The Earth is an unfathomably complex place, a nesting doll of systems within systems. Feedback loops among temperature, land, air, and water are made even more complicated by the fact that every place on Earth is a little different. Natural variability and human-driven warming further alter the rules that govern each of those fundamental interactions.

Some of these systems—such as cloud formation—are notoriously poorly understood, despite having a major bearing on climate change. And, like clouds, many parts of the Earth system are just too localized for climate models to pick up on. “We have to approximate cloud formation because we don’t have the small scales necessary to resolve individual water droplets coming together,” Robert Rohde, the chief scientist at the open-source environmental-data nonprofit Berkeley Earth, told me. Similarly, models approximate topography, because the scale at which mountain ranges undulate is smaller than the resolution of global climate models, which tend to represent Earth in, at best, 100-square-kilometer pixels. That resolution is good for understanding phenomena such as Arctic warming over decades. But “you can’t resolve a tornado worth anything,” Rohde said.

Models simply can’t function on the scale at which people live, because assessing the impact of current emissions on the future world requires hundreds of years of simulations. Modeling the Earth at one-square-kilometer pixels would take “like a hundred thousand times more computation than we currently have,” Schmidt, of NASA, told me. Still, global climate models can be of local use if combined with enough regional data and the correct expertise, and more people now want to use them that way, in order to understand risk to their properties and investments, or to make emergency plans and build infrastructure. “We are asking a lot of the models. More than we have in the past,” Rohde said.

For nonscientists, coaxing useful information from climate models requires professional help. Climate scientists have been working for years with New York City to help direct choices such as where to put infrastructure with sea-level rise in mind. But, Schmidt said, “there’s just not enough scientists to be on the advisory board of every locality or every enterprise or every institution or every company,” helping them access the right climate data or pick which models to rely on. (Some are better at simulating certain variables, such as day-to-night temperature variation, than others.) Often governments end up turning to private-sector companies that claim to be able to translate the data; Schmidt would rather see his own field produce work that is more directly useful to the public.


At the same time, now that the models are running up against the reality of dramatic climate change, some of their limits are showing. When this scientific endeavor first started, the models were meant to imagine what global temperatures might look like if greenhouse-gas emissions rose, and they did a remarkable job of that. But models are, even now, less capable of accounting for secondary effects of those emissions that no one saw coming, and that now seem to be driving important change.
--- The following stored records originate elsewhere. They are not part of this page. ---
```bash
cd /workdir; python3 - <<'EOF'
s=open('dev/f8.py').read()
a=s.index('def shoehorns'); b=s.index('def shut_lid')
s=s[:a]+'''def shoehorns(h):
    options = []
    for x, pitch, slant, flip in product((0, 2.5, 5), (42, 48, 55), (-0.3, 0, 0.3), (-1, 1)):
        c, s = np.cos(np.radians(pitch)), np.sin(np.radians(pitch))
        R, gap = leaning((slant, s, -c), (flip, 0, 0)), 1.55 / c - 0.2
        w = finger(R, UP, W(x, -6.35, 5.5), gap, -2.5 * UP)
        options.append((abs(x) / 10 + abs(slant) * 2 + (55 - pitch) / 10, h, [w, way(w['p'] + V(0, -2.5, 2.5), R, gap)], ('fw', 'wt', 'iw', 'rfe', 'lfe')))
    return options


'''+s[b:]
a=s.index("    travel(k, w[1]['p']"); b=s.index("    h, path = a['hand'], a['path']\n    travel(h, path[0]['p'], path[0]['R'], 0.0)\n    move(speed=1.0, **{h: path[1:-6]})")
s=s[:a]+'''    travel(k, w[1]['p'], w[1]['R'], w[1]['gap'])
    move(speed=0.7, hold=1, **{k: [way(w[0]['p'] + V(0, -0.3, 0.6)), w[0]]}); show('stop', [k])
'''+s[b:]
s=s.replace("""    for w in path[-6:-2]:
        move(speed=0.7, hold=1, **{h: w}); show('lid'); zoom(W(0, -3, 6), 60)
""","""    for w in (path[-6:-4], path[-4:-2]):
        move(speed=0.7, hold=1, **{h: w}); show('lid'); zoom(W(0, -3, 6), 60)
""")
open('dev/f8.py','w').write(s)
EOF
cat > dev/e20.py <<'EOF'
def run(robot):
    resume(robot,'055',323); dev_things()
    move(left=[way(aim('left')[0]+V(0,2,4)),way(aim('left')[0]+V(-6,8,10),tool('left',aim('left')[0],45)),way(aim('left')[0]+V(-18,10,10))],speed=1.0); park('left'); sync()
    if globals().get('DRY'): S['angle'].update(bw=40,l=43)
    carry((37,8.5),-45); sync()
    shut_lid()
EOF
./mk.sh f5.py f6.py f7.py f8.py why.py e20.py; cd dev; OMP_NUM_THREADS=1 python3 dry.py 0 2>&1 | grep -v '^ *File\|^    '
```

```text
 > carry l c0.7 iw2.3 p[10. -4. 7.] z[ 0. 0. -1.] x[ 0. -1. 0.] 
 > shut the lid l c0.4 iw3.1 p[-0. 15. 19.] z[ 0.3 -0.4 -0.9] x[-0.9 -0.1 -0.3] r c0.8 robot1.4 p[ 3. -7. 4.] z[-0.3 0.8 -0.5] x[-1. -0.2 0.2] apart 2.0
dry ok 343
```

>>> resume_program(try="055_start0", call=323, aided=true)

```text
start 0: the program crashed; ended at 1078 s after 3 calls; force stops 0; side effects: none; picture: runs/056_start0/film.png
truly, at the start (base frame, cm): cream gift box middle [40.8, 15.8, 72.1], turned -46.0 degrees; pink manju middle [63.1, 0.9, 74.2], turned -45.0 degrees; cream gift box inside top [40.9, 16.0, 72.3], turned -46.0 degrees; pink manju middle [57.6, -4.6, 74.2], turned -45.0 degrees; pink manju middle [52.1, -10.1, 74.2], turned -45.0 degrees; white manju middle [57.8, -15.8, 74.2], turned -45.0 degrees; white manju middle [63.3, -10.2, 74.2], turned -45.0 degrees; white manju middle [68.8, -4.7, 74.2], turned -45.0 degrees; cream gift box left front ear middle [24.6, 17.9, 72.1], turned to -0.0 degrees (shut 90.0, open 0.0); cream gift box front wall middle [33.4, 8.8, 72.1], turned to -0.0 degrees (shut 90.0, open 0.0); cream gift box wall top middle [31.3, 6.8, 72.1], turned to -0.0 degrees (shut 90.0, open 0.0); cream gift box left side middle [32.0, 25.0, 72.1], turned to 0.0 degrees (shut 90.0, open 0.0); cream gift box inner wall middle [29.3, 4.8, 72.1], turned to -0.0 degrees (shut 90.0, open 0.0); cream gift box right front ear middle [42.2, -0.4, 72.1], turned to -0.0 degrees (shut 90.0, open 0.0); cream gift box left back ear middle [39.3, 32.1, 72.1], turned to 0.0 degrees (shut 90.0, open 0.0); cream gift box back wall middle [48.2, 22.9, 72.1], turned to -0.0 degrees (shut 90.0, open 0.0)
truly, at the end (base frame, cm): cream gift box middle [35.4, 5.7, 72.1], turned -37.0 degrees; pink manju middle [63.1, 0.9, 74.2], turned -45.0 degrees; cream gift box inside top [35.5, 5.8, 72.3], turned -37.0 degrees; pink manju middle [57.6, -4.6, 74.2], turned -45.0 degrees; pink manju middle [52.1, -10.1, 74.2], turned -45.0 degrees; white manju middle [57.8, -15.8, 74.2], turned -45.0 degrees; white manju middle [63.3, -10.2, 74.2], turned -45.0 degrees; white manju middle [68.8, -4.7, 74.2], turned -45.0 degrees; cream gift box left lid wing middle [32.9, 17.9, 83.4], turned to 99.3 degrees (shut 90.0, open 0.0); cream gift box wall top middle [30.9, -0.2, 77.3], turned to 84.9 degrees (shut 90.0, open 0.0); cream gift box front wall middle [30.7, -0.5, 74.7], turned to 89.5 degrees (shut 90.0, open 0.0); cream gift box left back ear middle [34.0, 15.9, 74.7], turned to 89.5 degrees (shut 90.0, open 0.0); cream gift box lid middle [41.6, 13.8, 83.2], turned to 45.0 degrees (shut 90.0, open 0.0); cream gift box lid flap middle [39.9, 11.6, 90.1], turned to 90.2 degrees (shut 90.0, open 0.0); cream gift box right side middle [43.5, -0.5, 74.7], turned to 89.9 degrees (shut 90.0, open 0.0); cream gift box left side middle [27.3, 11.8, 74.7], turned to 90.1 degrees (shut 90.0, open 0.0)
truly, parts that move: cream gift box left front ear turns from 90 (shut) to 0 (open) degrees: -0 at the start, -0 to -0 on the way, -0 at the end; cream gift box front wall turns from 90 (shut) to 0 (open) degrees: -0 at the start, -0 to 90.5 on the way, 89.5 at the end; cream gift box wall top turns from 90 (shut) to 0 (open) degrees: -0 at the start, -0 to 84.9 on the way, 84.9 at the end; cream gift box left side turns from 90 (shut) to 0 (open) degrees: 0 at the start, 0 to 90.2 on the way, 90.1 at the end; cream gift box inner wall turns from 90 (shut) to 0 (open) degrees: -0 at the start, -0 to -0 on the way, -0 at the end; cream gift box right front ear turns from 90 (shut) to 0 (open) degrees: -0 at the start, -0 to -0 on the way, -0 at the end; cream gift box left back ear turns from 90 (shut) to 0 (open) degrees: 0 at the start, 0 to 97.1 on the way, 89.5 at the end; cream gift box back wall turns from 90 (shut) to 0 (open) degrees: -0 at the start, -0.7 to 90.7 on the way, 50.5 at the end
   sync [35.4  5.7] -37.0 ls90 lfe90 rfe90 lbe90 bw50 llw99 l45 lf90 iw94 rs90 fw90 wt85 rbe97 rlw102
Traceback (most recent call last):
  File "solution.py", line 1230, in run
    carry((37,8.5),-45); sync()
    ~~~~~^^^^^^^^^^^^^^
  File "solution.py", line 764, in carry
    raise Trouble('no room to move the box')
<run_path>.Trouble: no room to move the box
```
Some of those variables are missing from climate models entirely. Trees and land are major sinks for carbon emissions, and that this fact might change is not accounted for in climate models. But it is changing: Trees and land absorbed much less carbon than normal in 2023, according to research published last October. In Finland, forests have stopped absorbing the majority of the carbon they once did, and recently became a net source of emissions, which, as The Guardian has reported, swamped all gains the country has made in cutting emissions from all other sectors since the early 1990s. The interactions of the ice sheets with the oceans are also largely missing from models, Schmidt told me, despite the fact that melting ice could change ocean temperatures, which could have significant knock-on effects. Changing ocean-temperature patterns are currently making climate modelers at NOAA rethink their models of El Niño and La Niña; the agency initially predicted that La Niña’s cooling powers would kick in much sooner than it now appears they will.

Biases in climate models go in both directions: Some overestimate risk from various factors, and others underestimate it. Some models “run hot,” suggesting more warming than what actually plays out. But the recent findings about temperature extremes point in the other direction: The models may be underestimating future climate risks across several regions because of a yet-unclear limitation. And, Rohde said, underestimating risk is far more dangerous than overestimating it.

To Kornhuber, too, that models already appear to be severely underestimating climate risk in several places is a bad sign for what’s ahead and our capacity to see it coming. “It should be worrying that we are now moving into a world where we’ve kind of reached the limit of our physical understanding of the Earth system,” Kornhuber said.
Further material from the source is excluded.